By this way of thinking we have shown ourselves to be slaves to sin. We’re so convinced we’re not that bad of sinners we forget the root problem: Original Sin. Yes, you don’t always do really bad things. And some of the really bad things you do don’t come close to comparing to the heinous acts that some, even many, people commit. But you are bound up in your sinful flesh—you are a sinner not just because you sin, but because you are born in sin and are enslaved to it. Those who ignore this are condemned.

Since our memories are so short, God has a way of dealing with this that is outside of our realm of dealing with time and figuring out which sins are really bad and which ones aren’t as big of a deal—it’s His eternal Gospel. It’s the truth that will set you free. If His Gospel is from eternity and lasts for eternity there’s no way you can wonder if your being bound up in your sinful flesh is not covered by His grace, His mercy, His love. It is. It’s eternal. He always had in view, from eternity, loving you and being in relationship with you.

You are free by what God has done in His eternal action of the Gospel. Believing in Christ is abiding in this eternal Gospel, something that is outside of yourself, from before you were ever around and that will last forever. When the people talking to Jesus wanted to place the ground of their faith in themselves He insisted that it must be grounded in Him and His eternal Gospel.

Jesus says those who commit sin are slaves to sin. He doesn’t go down a list to help them sort out whether they’re really bad sinners or sinners who just do some bad things now and then. Those who commit sin are slaves to sin because they are born in sin and are wrapped up in their sinful flesh. To be freed from this you must be freed from it. You cannot free yourself from it. You must be freed from it by something outside of you.
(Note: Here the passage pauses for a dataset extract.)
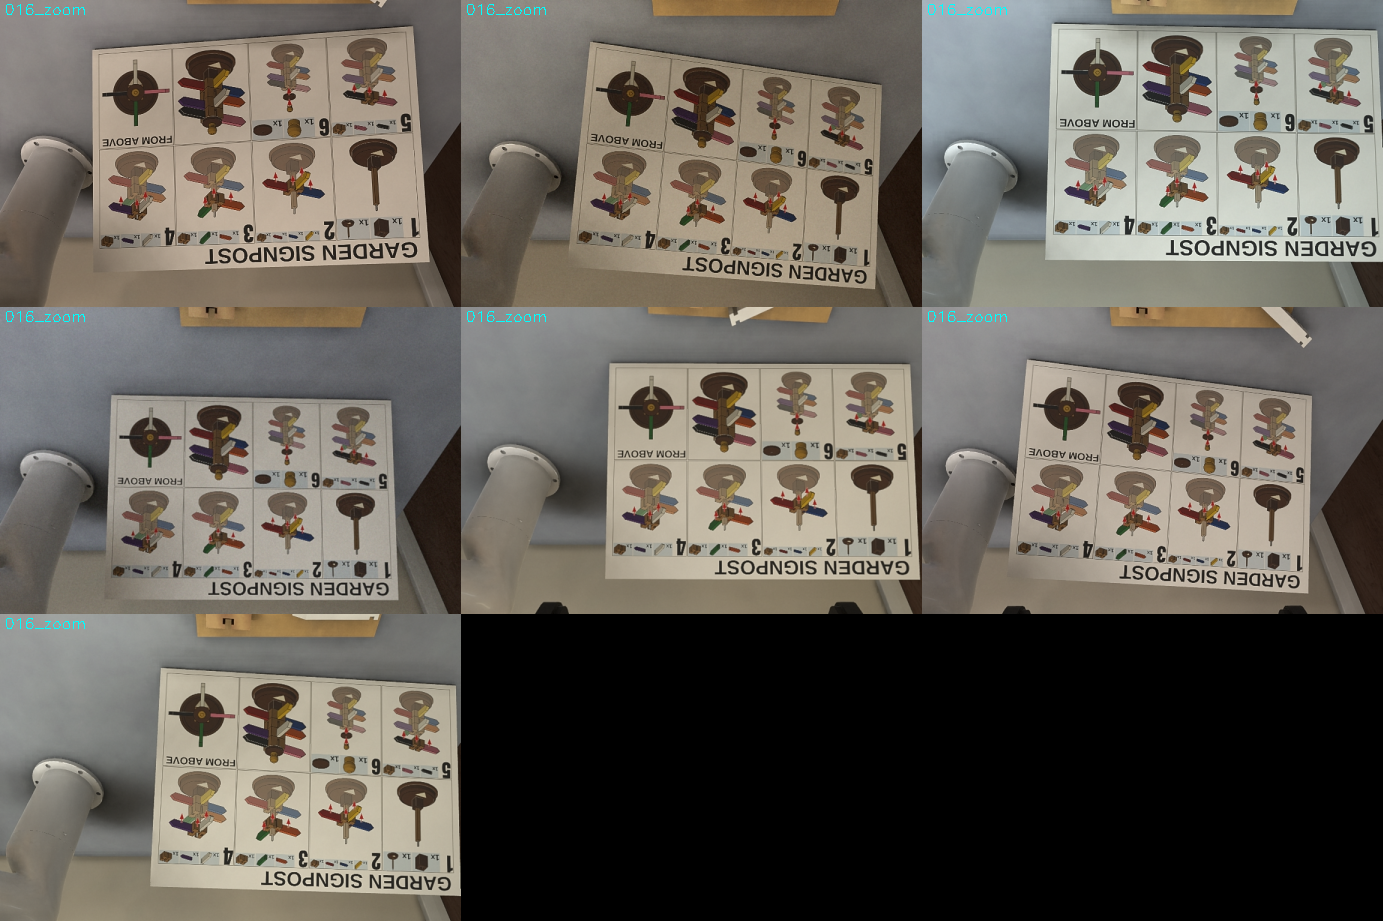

By someone who is not bound by sin. You are set free by the Son who from eternity is your Savior.

It’s not easy to abide in Jesus’ Word. It means doing what we do when we confess our sins. That we are by nature sinful. That there is nothing good within us and nothing good we can do in the sight of God. That we deserve His temporal and eternal punishment. There’s nothing easy about this.

But there is something freeing about it. There’s something amazingly revolutionary about it. Standing before God and not making a case for yourself. Not justifying your sinful actions or rationalizing them away. Simply confessing them. Simply saying, God, what you say is true, I am a sinner, condemn me because it’s all that I deserve. There’s something freeing about this, because as we stand before God in this condition—sinful, unworthy, condemned—we are standing before a God who tells us to lift up our head. To turn our gaze to a hill that stood just outside of a small city. A hill upon which was another sinner. A sinner who was crucified on that hill. A sinner who is God the Father’s very own Son.

But this is all wrong! He’s not the sinner, I am. How is it that God points us to the one on the cross as the sinner when we are the ones? How it is is the eternal Gospel. Jesus becomes the sinner so that we may be set free. Free from sin. Free from the condemnation of the Law. Free from any notions that we’re not that bad and only need to keep trying a little harder. And even more, freed from the Law that is constantly beating us down that we haven’t loved enough, shared the Gospel with enough people, haven’t been in the Word of God as much as we should be. Freeing us up from this condemnation to simply live in His grace. To be freed to serve in our simple, humble, often awkward ways. Even our sometimes faltering ways.

That’s what the eternal Gospel always does. When you are freed you are not then put under a new Law in which you must now do stuff for God. When the Son sets you free, you are free indeed! He has had this in view from eternity! Jesus is your Lord eternally. He is your Savior eternally. You are free eternally. You are not condemned. You are not bound. You are Baptized. You are fed by Your Savior Himself. His very Body, His very Blood, placed in your mouth for you to eat and drink and be filled and refreshed and forgiven and freed.

This is not of anything you do. Thank God! It’s everything of God and by God, eternally, for you. Amen.